Семена дома не было. Он пришел, Ерш говорит: «Ты на меня не сердись, такой, видно, коню конец пришел». А Семен: «Ты его погубил, пускай на твою долю и ляжет». — «Нет, я на это не согласен, лошадь была на мои деньги купленная».
Семен говорит: «Давай делиться». — «Как делиться-то будем? Вашего ничего тут нет. Новую избу я тебе не дам, сам построил. Клеть осталась после бабушки, бери, переселяйся. Жеребенка еще дам». — «Давай, все равно». Так и поделились. «Мил тебе сосед?» — «Мил». — «А не мил, так и сменил…»
Поставили избушку в одно оконышко и стали жить на другом месте.
Тут война подошла. По деревне стон стоит. Ребят на фронт гонят и мужиков гонят. Дошло дело до моего. Дошло и до Семена. Ершу удача, он как-то отвернулся.
На поезд… И вот как бабы ревут, и собаки лают. На поле-то мужики поглядят, поля-то ржавые, и все-то горит, все гибнет.
Откуда он одинокой солдатке, хлеб-то, пришел? Ветром прикатило? Придешь темно-претемно. Тюрею закусишь, да и ляжешь на жнивье. Солому объест лошадь за день, эти отруски-то постелешь и кувыркнешь. В головешке кулак, а под бок так. За вечер запотеешь — и косишь, и вяжешь, рубаха на тебе от пота и грязи станет, как кожаная. Пот-то соленый. Ляжешь, кровь остывает, прикроешься дерюжкой, одежду возьмешь против невзгоды. Руки и ноги гудут, сколько щеп из рук выкопаешь. И на небо не взглянешь, уснешь, как умрешь, только утром встанешь и видишь, что звезды не померкли. Как чуточку зорька размахивается, перепел закричит, встаешь, чтобы холодной воды напиться, а то днем-то вода теплая, ее пьешь, а она обратно лезет. Руки все исколотые, лапти не завяжешь, сучишь, крутишь, берешь с собой ветошечек, ниток, обвяжешь палец, который нарывает…

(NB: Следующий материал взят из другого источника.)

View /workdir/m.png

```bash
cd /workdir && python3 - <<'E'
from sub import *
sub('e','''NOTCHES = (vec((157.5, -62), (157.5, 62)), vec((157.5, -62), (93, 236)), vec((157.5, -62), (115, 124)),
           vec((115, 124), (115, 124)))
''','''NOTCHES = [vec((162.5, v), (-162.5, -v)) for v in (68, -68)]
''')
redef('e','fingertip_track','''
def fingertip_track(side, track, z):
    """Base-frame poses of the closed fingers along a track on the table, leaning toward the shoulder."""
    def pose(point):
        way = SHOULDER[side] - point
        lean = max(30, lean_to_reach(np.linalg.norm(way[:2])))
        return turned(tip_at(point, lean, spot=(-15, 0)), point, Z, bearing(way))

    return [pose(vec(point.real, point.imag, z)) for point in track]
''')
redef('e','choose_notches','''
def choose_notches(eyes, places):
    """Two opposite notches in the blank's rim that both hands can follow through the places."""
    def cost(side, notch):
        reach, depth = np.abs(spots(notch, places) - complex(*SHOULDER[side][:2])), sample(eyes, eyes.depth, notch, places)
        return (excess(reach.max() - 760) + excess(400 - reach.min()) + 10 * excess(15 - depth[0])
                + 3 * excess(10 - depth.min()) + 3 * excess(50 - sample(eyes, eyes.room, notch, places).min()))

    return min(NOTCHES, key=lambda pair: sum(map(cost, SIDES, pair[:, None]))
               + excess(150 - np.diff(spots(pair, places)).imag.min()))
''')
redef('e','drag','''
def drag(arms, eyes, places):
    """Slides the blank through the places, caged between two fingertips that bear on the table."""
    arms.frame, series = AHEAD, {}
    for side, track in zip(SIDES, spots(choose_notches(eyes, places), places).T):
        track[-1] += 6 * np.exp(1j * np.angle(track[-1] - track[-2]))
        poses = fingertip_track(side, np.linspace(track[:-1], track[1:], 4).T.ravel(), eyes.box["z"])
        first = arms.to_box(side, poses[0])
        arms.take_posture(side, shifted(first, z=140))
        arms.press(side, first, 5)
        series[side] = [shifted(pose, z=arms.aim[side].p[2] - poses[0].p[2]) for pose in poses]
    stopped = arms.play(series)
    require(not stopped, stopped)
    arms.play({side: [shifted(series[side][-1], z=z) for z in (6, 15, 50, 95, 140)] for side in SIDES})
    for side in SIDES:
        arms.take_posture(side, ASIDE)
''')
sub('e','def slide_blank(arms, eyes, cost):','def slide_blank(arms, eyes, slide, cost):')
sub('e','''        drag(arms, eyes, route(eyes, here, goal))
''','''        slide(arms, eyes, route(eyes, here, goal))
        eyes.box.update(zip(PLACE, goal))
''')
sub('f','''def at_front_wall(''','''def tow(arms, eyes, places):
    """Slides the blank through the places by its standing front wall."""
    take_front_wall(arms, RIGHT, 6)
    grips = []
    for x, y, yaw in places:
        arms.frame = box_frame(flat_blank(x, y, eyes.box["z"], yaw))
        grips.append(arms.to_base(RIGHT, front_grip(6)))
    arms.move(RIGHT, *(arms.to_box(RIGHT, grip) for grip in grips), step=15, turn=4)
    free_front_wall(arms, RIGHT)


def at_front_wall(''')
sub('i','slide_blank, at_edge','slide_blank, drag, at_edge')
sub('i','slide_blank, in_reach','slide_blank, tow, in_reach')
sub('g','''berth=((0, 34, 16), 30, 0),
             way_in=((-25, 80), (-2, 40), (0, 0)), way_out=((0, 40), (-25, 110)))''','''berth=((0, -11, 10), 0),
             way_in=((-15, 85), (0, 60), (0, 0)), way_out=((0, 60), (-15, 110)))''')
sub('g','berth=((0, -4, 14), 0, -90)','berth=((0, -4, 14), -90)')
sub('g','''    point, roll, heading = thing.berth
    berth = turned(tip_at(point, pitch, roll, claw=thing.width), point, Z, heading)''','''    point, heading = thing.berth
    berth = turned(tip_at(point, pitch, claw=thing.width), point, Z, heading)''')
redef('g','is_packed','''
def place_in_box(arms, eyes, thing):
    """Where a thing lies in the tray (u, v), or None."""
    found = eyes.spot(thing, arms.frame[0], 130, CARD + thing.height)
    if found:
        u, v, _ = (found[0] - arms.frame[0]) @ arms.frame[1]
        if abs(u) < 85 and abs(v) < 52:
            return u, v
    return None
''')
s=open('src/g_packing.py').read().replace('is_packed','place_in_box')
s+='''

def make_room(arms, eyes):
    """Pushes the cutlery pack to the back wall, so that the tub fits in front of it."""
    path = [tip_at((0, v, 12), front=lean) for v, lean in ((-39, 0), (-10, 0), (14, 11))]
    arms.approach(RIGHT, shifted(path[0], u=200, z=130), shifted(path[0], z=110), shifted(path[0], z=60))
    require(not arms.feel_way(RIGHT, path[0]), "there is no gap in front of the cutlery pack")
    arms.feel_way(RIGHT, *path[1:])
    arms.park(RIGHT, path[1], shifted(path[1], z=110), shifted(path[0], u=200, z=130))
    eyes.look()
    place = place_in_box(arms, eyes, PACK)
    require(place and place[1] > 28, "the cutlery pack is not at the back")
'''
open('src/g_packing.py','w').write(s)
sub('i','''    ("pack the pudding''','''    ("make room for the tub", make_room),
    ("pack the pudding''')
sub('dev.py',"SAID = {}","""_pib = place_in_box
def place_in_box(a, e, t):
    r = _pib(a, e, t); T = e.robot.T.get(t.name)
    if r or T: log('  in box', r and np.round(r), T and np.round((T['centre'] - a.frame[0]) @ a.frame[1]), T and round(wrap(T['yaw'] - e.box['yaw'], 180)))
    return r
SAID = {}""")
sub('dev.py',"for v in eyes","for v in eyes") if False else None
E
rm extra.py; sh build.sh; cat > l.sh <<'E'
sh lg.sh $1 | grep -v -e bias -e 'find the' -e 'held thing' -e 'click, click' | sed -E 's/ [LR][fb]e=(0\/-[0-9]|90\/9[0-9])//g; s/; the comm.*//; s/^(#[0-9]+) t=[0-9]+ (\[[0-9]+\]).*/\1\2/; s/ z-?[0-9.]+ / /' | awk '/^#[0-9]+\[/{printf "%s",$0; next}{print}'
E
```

Довольно на сегодня. Пойду, пока солнце греет…
Глава пятая
Ладно ли, не ладно ли, все точечки ставь. Это «б», что ли, вывел? У меня «а» не выходит настоящее. Кружок, отступя, палку поставлю. После пришивать приходится. Я сегодня нарядная, все равно как молодая. Не похожа? Ну, зато у меня языку девятнадцатый годок.
Я, бывало, корову погоню, народ глазеет. Убиралась хорошо, подоткнусь статно. И вот, чтобы я по всей слободе-то в наряде пробежала, мне: «Гони до пастуха». Хочется всем посмотреть молодайку, ну, вместе с народом и гонишь. Наряд-то свадебный носила я недели две. Убранная, наряженная, как не посмотреть! Домой приходишь, скорей все снимаешь, надеваешь одежду расхоженькую и принимаешься за черную работу.
Без коровы бабе житья нет. Деньги с Ерша она присудила. Деньги — они с крылышками. Они скоро разлетаются. Мы с ней на базар пошли. Вот на базаре стоит корова, к телеге за рога привязанная. Статная, красивая. А рога у ней гладкие. У других сколько теленков, столько рубцов. Один рубец у ней родовой, как она сама на свет вышла, а эти как теленочек — так рубчик, так прямо по рядочкам. «Почему у ней рога такие гладкие? Что-нибудь есть?» Которая продает, говорит: «Она первым теленком». «А эти рубчики, говорит, — не всегда-бывают».
Вот мы ее берем. Она не идет, брухается. Народ подошел. Кто говорит — умыть ее надо, кто говорит — свой платок положить на крестцы, кто — веревкой спутать. Вот мы веревку ей на рога намотали, кое-как привели, на двор пустили.
У ворот ей прямо хлебушка посолили, дали. Так полагается.
— Пойдем, Александра, пообедаем.
Обедать собрались, она опять говорит:
— Ну-ка, дай гляну на корову.
Как открыла дверь во двор, а она во всю закутку: цокает, сама себя сосет. Под ней лужа молочная и на губах пена. Она не успевает глотать, шапка шапкой пена, пузырями.
— Купили самодойку, Александра.
— Зато статна, тебе понравилась.
Корова на дворе, а вода на столе. Потом погнала она ее в стадо, привязала голову к коленке — все сосет. И как мы над ней не хитрили! Лубок-фанеру согнули, надели на шею, чтобы через него не достала. Пастух:
— Опять твоя корова балует.
Мы в эту фанеру набили гвоздей. Всю шею исковыряла в кровь, а все сама себя доила. Дорогой эту фанеру порвет, как пьяная баба растрепется. Все на ней перервато, все на ней мотается.